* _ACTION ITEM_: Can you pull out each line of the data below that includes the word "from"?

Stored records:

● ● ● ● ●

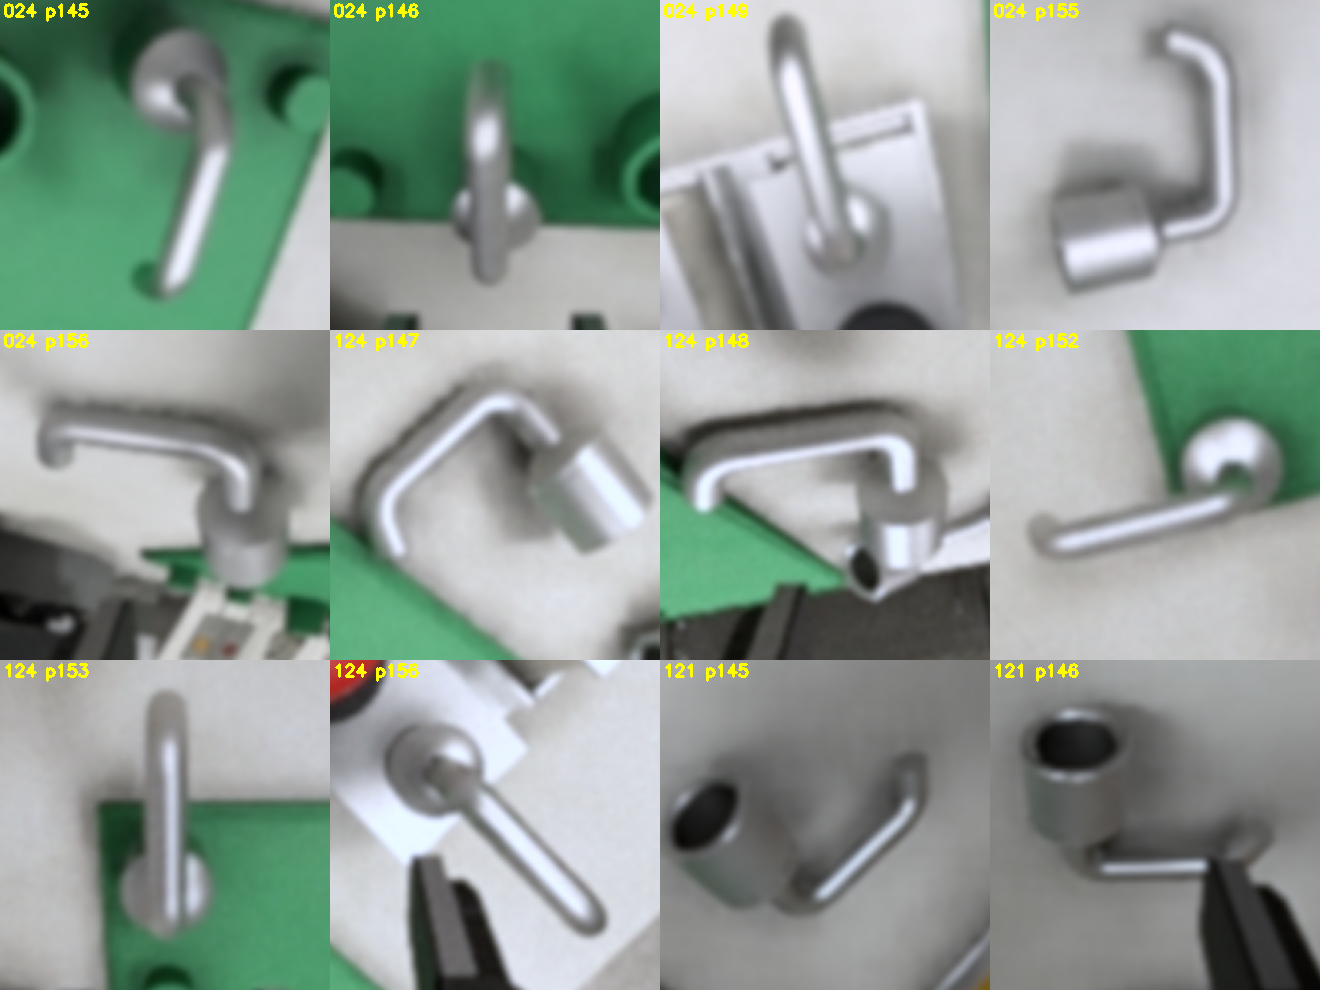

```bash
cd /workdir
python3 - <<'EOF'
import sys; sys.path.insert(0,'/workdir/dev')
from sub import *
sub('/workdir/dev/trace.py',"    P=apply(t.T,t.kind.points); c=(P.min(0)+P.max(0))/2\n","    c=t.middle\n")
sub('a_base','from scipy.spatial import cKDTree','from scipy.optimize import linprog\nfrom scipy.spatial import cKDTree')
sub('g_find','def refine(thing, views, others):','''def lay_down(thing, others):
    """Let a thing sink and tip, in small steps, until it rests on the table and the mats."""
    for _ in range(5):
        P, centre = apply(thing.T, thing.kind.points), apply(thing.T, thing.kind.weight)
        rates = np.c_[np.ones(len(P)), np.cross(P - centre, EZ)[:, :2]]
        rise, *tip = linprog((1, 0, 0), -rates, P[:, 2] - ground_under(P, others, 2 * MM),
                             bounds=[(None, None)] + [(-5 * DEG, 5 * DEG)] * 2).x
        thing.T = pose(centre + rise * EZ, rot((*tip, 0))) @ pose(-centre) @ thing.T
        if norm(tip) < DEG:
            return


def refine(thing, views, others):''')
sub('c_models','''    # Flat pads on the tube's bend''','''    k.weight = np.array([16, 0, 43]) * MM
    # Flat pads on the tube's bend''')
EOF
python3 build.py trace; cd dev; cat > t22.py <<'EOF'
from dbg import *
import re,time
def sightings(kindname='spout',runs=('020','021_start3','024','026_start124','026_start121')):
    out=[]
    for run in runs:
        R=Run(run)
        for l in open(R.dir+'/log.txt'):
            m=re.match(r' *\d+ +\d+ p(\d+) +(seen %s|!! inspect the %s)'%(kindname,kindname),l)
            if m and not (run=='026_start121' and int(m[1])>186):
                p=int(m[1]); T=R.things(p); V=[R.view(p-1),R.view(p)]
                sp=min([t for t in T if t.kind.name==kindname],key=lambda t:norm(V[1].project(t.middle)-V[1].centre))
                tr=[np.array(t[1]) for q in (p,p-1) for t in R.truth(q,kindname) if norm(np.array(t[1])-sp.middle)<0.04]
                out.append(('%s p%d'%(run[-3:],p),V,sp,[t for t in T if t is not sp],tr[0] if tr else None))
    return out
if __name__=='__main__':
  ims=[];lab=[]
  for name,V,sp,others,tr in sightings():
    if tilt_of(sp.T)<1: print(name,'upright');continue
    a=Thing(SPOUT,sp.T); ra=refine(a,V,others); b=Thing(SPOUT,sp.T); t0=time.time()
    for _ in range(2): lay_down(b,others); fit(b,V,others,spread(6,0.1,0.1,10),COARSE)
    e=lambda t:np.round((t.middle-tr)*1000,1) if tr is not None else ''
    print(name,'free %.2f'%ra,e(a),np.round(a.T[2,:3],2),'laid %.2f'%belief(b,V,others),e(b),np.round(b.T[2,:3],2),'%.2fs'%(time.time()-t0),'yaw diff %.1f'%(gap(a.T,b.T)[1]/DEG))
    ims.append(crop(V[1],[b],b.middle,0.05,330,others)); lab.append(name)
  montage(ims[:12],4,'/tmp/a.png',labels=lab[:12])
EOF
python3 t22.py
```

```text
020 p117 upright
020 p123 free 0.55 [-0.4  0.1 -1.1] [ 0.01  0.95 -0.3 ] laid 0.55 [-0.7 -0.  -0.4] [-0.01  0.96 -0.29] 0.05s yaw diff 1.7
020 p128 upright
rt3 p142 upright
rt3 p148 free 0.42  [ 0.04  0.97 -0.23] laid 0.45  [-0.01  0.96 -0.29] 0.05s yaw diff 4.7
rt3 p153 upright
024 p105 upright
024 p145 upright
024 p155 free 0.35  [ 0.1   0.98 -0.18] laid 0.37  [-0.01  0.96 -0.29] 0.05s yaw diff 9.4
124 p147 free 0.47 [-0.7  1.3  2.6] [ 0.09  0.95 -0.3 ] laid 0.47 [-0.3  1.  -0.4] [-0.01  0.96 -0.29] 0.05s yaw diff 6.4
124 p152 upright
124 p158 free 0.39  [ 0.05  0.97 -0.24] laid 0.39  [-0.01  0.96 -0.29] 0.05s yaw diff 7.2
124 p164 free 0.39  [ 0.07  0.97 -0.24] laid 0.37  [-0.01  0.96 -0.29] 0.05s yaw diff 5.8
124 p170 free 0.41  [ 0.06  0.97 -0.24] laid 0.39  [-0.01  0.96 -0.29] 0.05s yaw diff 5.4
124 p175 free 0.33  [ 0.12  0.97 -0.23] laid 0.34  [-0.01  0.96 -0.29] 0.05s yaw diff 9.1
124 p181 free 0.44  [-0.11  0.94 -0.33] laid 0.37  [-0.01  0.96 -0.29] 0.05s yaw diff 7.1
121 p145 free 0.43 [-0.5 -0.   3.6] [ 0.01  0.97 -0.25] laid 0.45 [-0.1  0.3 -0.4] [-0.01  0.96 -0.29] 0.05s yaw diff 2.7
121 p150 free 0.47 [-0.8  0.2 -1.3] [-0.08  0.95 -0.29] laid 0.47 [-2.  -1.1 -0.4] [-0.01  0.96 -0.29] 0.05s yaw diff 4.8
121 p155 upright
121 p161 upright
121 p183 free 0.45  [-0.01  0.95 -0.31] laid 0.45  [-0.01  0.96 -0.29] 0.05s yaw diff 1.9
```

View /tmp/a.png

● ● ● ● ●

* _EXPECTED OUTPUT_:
from sub import *
sub('a_base','from scipy.spatial import cKDTree','from scipy.optimize import linprog\nfrom scipy.spatial import cKDTree')
from dbg import *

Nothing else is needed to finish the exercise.